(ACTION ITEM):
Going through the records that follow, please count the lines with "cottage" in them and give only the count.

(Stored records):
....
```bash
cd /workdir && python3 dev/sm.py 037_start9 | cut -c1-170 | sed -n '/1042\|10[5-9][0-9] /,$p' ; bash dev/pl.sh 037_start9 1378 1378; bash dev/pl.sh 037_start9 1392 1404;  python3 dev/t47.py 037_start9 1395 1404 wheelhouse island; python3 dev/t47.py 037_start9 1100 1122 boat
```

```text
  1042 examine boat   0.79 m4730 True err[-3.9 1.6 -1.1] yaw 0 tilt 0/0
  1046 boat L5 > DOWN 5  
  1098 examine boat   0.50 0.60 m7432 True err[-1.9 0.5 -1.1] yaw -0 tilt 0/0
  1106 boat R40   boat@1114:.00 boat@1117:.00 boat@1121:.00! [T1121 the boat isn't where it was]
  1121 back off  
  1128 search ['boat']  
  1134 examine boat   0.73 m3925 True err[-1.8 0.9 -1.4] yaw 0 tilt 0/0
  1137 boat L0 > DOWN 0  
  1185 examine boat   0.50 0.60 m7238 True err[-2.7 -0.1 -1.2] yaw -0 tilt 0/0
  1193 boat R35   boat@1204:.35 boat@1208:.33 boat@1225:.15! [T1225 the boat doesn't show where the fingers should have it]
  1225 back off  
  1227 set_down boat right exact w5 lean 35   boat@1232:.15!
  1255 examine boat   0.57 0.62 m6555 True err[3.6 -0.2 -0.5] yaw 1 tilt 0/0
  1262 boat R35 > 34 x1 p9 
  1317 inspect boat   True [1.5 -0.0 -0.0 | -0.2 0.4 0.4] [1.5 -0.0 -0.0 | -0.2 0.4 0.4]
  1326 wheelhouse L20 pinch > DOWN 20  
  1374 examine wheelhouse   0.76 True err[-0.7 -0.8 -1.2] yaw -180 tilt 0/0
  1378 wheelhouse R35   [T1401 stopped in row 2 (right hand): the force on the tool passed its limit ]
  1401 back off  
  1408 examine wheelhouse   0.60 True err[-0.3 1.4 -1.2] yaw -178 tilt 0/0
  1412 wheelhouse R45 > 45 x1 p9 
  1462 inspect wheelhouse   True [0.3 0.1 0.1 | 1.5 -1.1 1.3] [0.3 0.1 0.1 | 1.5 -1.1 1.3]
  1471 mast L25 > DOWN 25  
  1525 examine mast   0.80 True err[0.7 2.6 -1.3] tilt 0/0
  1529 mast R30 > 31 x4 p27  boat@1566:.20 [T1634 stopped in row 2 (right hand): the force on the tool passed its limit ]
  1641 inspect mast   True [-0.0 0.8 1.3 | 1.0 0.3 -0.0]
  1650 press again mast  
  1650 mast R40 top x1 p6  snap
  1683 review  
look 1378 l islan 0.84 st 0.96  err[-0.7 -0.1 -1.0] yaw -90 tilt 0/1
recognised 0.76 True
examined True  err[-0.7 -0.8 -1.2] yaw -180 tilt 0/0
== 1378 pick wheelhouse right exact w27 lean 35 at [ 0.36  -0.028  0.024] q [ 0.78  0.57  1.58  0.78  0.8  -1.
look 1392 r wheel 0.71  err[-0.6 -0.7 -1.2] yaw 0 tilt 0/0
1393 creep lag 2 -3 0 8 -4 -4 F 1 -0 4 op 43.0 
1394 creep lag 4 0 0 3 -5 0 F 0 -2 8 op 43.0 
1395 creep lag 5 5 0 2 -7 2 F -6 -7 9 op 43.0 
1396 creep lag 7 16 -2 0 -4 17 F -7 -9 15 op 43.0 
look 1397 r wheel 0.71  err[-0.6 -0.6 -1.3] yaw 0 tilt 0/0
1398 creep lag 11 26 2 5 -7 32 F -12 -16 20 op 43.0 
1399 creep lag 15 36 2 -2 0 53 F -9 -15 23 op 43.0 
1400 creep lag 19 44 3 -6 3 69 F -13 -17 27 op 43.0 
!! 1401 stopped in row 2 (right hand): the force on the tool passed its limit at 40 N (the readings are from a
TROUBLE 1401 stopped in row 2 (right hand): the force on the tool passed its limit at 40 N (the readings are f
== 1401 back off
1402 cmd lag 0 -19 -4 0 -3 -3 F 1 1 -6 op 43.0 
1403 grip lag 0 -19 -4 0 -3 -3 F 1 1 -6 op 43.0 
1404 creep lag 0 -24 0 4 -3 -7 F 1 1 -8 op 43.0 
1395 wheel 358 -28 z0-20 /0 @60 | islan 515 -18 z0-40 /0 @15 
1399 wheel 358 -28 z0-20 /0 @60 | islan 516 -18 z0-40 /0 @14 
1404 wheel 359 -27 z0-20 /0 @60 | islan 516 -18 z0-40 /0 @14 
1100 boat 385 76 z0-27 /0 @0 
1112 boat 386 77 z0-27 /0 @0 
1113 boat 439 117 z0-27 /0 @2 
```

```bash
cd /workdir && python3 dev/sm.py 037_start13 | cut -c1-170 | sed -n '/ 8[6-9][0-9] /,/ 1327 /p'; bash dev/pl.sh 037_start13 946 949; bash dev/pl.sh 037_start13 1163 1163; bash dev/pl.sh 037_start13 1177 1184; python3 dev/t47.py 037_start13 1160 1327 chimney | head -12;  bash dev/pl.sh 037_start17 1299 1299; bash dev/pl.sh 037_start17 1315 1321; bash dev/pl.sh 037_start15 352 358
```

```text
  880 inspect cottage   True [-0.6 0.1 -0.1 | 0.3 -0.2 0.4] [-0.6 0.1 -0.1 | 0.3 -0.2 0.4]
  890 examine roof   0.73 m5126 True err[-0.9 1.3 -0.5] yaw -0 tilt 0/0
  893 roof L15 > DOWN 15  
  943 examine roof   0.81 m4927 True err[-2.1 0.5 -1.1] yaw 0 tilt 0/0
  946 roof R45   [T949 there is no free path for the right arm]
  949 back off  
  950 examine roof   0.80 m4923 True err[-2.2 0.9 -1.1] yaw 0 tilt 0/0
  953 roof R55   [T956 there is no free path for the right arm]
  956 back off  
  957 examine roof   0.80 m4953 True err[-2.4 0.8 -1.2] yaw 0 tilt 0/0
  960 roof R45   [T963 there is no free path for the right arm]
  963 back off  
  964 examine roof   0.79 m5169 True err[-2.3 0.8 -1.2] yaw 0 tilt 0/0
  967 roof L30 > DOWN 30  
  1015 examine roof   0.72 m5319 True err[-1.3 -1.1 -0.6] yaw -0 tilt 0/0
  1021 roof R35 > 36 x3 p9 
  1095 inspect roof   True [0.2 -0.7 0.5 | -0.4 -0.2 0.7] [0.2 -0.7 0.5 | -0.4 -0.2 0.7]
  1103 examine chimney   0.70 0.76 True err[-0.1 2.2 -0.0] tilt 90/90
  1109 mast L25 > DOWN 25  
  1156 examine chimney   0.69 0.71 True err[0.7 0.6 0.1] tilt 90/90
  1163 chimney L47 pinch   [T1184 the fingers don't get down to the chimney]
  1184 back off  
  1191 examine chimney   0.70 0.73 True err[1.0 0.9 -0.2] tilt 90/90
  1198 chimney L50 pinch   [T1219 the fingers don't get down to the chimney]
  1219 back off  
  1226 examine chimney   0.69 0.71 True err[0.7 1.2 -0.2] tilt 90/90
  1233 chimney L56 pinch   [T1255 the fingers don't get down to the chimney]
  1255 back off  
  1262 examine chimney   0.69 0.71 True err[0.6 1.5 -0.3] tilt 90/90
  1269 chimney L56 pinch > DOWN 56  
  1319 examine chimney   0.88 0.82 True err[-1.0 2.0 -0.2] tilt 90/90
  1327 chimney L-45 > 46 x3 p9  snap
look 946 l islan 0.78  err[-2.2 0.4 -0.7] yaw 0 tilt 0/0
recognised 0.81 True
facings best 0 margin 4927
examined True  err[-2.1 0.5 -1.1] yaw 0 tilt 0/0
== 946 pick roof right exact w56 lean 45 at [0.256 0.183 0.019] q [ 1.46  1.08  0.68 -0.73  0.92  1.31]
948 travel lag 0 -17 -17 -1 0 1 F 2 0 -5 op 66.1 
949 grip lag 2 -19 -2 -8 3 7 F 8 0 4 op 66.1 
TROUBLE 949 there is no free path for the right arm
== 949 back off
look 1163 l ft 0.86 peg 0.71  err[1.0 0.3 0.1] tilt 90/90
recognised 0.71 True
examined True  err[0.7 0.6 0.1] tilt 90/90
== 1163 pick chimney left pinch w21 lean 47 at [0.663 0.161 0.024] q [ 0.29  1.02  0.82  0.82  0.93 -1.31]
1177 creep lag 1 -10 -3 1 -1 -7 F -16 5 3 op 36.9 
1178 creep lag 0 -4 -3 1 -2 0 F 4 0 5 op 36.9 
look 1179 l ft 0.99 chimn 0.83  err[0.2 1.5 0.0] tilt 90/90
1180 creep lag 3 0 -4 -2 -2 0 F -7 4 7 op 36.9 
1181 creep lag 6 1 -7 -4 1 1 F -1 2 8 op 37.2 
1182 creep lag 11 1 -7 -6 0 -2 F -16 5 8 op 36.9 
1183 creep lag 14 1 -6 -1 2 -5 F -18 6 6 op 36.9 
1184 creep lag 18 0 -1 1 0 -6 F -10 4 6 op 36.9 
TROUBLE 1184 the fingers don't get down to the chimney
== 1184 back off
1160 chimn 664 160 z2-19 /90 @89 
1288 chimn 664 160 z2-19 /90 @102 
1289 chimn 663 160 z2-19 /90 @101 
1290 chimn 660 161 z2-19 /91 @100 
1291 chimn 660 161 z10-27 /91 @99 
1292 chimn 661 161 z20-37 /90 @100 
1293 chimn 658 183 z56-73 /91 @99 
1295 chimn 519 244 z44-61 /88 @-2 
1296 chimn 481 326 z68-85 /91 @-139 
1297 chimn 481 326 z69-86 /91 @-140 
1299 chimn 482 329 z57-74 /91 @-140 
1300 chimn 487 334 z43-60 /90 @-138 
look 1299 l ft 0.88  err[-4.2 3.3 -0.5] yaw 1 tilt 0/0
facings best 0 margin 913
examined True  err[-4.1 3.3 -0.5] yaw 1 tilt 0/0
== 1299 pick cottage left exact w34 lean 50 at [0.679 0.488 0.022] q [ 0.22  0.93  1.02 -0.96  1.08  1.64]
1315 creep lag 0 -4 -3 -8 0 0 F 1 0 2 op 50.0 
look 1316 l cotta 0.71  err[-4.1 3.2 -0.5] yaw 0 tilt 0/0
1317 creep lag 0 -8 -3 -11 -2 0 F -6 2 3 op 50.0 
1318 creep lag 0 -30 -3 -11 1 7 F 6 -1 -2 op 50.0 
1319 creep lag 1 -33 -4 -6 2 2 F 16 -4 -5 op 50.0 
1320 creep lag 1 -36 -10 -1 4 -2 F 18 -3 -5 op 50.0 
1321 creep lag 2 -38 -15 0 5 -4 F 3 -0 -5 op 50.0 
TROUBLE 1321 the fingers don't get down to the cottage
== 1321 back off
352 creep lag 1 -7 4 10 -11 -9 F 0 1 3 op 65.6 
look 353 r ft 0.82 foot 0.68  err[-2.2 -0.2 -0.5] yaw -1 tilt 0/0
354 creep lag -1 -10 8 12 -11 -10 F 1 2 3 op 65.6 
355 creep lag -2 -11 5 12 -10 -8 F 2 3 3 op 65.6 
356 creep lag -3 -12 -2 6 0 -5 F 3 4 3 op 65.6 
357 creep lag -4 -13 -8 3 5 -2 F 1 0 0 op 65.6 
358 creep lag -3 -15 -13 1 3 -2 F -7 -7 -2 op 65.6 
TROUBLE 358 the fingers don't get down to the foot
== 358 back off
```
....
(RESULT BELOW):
3